Is retatrutide more dangerous in pregnancy than semaglutide or tirzepatide?

This cannot be answered with current evidence because no pregnancy data exists for retatrutide. What can be said is that retatrutide introduces additional theoretical concerns through its GIP and glucagon receptor activation that semaglutide does not share. GIP receptor modulation affects ovarian progesterone production, and glucagon receptor signaling has been shown to be important for placental development in animal models. Whether these translate to actual clinical risk at the doses used in humans is unknown. All GLP-1-class drugs carry pregnancy warnings based on animal data, and none are approved for use during pregnancy.

Sources

  • Cesta, C.E., et al. (2024). Safety of GLP-1 Receptor Agonists and Other Second-Line Antidiabetics in Early Pregnancy. JAMA Internal Medicine. DOI: 10.1001/jamainternmed.2023.6045
  • Dao, K., et al. (2024). Use of GLP1 receptor agonists in early pregnancy and reproductive safety: a multicentre, observational, prospective cohort study. BMJ Open. PMC11043712
  • Vuguin, P.M., et al. (2012). Hypoglycemia, hyperglucagonemia, and fetoplacental defects in glucagon receptor knockout mice: a role for glucagon action in pregnancy maintenance. American Journal of Physiology — Endocrinology and Metabolism. PMC3311287
  • Vuguin, P.M., et al. (2006). Ablation of the Glucagon Receptor Gene Increases Fetal Lethality and Produces Alterations in Islet Development and Maturation. Endocrinology. DOI: 10.1210/en.2005-1430
  • Bucciarelli, L.M., et al. (2022). Evidence for Involvement of GIP and GLP-1 Receptors and the Gut-Gonadal Axis in Regulating Female Reproductive Function in Mice. International Journal of Molecular Sciences. PMC9775379
  • Tropmann, K., et al. (2018). Incretins modulate progesterone biosynthesis by regulating bone morphogenetic protein activity in rat granulosa cells. Journal of Steroid Biochemistry and Molecular Biology. ScienceDirect
  • European Congress of Endocrinology. (2024). GIP receptor is expressed by human cumulus granulosa cells. EA 99 P398
  • Jastreboff, A.M., et al. (2023). Triple-Hormone-Receptor Agonist Retatrutide for Obesity — A Phase 2 Trial. New England Journal of Medicine. DOI: 10.1056/NEJMoa2301972
  • Giblin, J., et al. (2026). Retatrutide for the treatment of obesity, obstructive sleep apnea and knee osteoarthritis: Rationale and design of the TRIUMPH registrational clinical trials. Diabetes, Obesity and Metabolism. DOI: 10.1111/dom.70209
  • FDA Prescribing Information: Ozempic (semaglutide), Zepbound (tirzepatide)
  • ClinicalTrials.gov: Retatrutide trials

Medical Disclaimer

The content on glp3.wiki is for informational purposes only and does not constitute medical advice, diagnosis, or treatment. Retatrutide is an investigational drug that has not been approved by the U.S. Food and Drug Administration (FDA) or any other regulatory agency.
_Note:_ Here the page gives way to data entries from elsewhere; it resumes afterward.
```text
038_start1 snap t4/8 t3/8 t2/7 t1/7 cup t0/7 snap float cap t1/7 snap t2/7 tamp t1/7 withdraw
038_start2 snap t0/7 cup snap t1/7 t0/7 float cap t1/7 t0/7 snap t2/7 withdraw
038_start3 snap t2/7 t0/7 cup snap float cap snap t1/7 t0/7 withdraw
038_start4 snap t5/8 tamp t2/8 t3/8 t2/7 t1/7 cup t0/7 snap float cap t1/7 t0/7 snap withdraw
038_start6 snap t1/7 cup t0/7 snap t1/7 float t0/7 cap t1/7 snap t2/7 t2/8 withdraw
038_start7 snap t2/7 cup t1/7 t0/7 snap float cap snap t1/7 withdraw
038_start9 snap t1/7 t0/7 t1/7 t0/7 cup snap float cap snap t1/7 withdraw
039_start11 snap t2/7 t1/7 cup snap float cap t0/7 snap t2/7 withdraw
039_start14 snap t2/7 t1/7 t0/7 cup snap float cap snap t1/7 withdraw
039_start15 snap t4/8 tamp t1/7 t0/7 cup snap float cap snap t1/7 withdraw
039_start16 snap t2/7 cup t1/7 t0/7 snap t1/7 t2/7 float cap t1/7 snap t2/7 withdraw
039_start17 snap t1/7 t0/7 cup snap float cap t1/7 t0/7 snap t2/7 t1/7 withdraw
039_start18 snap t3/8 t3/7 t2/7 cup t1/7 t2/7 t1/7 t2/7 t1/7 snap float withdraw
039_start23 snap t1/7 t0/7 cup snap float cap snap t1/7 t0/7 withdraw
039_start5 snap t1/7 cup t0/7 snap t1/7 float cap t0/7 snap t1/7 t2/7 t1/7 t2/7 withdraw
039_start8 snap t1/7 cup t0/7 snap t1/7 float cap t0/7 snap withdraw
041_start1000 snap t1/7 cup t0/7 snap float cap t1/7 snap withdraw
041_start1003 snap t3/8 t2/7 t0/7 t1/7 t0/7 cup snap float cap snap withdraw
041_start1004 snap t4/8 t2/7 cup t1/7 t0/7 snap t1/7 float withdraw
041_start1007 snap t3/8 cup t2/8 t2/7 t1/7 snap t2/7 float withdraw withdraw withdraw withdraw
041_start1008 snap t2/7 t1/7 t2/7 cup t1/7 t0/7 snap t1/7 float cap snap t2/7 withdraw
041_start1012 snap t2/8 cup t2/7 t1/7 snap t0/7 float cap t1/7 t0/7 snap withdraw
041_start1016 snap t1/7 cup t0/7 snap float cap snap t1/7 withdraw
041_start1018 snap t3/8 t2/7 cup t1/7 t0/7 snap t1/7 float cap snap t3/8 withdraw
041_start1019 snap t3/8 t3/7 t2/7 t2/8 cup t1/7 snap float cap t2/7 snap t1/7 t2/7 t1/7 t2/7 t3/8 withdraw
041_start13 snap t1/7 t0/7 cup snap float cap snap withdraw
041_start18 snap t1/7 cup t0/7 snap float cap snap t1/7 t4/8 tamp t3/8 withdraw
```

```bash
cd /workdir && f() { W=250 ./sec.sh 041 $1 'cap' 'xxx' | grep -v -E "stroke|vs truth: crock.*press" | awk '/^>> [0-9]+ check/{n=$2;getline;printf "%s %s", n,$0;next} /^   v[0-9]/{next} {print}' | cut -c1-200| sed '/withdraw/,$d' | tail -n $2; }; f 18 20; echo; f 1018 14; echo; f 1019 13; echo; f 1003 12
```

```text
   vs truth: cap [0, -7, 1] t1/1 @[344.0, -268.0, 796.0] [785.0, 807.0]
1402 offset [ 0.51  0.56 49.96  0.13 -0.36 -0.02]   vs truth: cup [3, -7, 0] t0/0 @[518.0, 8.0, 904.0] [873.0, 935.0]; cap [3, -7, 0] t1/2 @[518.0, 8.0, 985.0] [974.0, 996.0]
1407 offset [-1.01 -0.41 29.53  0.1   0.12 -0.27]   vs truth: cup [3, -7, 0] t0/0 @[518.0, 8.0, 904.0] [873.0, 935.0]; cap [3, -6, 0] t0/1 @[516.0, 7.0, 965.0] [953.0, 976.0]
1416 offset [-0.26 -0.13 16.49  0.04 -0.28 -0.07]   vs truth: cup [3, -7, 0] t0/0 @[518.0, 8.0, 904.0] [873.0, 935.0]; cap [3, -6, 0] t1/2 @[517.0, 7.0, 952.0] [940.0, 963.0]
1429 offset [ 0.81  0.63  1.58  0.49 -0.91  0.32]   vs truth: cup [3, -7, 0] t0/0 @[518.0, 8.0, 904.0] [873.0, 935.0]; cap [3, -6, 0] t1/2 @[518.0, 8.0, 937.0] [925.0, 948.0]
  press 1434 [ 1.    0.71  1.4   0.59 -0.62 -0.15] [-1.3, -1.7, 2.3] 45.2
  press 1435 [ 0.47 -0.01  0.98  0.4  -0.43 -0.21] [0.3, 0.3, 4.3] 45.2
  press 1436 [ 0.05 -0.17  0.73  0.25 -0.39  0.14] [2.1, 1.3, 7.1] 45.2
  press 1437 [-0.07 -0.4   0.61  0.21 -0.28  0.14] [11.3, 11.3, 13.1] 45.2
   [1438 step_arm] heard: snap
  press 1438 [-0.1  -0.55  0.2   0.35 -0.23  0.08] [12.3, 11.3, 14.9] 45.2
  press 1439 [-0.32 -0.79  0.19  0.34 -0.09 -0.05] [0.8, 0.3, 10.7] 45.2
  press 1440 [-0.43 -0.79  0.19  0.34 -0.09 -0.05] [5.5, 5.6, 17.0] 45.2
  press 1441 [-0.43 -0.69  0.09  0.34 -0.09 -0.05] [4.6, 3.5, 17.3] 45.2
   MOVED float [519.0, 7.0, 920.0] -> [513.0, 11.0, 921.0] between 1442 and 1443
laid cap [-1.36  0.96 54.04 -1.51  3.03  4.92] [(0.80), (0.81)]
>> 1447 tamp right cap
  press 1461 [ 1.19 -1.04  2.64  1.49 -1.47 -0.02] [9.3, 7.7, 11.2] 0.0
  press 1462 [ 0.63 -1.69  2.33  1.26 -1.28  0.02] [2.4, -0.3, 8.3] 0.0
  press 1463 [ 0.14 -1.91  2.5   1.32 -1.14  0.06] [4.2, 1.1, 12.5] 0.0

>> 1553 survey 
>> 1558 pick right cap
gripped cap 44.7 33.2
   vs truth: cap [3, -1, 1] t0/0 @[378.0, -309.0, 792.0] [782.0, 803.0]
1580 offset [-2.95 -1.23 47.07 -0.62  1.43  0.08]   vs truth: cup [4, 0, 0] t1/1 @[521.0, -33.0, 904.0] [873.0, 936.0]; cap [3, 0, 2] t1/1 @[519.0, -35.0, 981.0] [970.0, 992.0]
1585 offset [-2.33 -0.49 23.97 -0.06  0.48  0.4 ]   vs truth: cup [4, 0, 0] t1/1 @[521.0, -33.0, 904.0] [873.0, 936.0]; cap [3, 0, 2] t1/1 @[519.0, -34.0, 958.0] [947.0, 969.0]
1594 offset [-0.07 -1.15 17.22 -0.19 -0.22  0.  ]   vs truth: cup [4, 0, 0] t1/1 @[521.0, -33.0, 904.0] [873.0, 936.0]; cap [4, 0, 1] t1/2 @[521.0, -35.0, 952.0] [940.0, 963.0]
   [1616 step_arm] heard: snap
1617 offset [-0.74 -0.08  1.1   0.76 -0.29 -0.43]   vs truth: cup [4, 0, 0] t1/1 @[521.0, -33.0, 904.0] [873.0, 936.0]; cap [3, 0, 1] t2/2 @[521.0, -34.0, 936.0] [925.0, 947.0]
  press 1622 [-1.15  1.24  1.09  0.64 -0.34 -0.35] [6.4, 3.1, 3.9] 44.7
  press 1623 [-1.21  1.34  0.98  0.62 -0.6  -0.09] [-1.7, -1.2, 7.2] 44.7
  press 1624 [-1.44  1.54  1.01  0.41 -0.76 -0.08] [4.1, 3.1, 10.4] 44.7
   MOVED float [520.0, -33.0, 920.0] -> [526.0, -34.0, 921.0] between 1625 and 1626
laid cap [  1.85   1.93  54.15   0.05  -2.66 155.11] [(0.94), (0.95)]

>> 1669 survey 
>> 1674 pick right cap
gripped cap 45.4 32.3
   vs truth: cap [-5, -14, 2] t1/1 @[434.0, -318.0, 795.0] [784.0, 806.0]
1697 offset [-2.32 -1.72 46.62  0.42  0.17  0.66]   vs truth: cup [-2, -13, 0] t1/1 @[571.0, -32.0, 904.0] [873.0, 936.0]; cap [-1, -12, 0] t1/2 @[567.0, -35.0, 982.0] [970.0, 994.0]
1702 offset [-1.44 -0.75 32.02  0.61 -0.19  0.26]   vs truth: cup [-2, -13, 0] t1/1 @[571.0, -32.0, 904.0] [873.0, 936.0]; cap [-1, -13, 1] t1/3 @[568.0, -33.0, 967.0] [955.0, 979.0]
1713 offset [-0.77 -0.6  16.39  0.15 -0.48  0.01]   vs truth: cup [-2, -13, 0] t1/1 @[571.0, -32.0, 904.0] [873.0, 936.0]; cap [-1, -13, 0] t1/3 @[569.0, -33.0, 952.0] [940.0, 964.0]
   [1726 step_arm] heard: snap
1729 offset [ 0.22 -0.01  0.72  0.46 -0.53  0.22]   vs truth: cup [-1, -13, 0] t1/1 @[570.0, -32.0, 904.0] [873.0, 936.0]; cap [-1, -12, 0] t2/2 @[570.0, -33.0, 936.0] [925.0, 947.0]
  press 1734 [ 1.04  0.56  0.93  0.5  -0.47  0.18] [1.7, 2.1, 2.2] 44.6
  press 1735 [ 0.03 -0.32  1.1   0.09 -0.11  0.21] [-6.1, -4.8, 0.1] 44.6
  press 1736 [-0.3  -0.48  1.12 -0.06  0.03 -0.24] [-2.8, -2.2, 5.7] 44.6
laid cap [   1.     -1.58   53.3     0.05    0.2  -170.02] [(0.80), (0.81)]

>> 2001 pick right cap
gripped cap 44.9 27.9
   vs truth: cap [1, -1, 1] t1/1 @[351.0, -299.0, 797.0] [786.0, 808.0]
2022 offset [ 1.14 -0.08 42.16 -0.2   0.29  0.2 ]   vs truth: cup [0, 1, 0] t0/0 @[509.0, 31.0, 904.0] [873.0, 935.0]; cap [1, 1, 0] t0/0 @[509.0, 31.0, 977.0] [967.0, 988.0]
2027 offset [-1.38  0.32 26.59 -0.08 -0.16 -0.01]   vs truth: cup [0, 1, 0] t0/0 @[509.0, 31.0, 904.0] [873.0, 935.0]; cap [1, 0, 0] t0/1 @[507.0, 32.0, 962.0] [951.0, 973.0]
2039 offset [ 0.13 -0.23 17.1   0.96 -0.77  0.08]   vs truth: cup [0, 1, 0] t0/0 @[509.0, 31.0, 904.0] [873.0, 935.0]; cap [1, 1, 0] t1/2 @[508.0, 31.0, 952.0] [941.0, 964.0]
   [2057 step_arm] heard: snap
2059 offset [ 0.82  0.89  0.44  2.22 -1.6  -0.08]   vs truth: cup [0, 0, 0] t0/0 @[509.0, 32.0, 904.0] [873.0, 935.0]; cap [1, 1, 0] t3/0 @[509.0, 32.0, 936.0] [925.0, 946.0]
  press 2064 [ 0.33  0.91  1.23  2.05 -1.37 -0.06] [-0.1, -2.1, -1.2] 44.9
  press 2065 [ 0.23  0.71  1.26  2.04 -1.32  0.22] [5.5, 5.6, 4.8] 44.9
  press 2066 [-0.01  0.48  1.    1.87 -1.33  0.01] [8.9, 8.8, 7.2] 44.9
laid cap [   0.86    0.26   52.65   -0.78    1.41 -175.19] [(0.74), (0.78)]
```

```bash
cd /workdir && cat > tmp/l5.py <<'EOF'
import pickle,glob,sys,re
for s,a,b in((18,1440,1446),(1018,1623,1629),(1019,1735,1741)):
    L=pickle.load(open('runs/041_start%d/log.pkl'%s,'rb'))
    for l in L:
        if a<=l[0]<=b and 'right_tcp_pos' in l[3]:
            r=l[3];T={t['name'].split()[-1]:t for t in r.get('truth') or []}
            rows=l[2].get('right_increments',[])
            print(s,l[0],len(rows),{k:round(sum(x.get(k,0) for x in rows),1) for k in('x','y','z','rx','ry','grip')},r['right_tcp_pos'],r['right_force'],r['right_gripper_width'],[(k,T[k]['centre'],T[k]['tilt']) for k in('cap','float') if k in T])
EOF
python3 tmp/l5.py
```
This page discusses pregnancy, fertility, and fetal safety. These are topics where incorrect information can have serious consequences. Do not use anything on this page to make decisions about pregnancy planning, contraception, or medication use during pregnancy or breastfeeding.

Consult a qualified healthcare provider — ideally an obstetrician, maternal-fetal medicine specialist, or reproductive endocrinologist — before making any decisions about GLP-1 medications in the context of pregnancy or fertility. If you are enrolled in a retatrutide clinical trial, consult your trial physician.

The information on this page is drawn from animal studies, observational data on other GLP-1 drugs, and receptor pharmacology research. It does not represent direct evidence about retatrutide in human pregnancy. Animal findings do not always translate to humans.

This site is not affiliated with Eli Lilly and Company or any pharmaceutical manufacturer.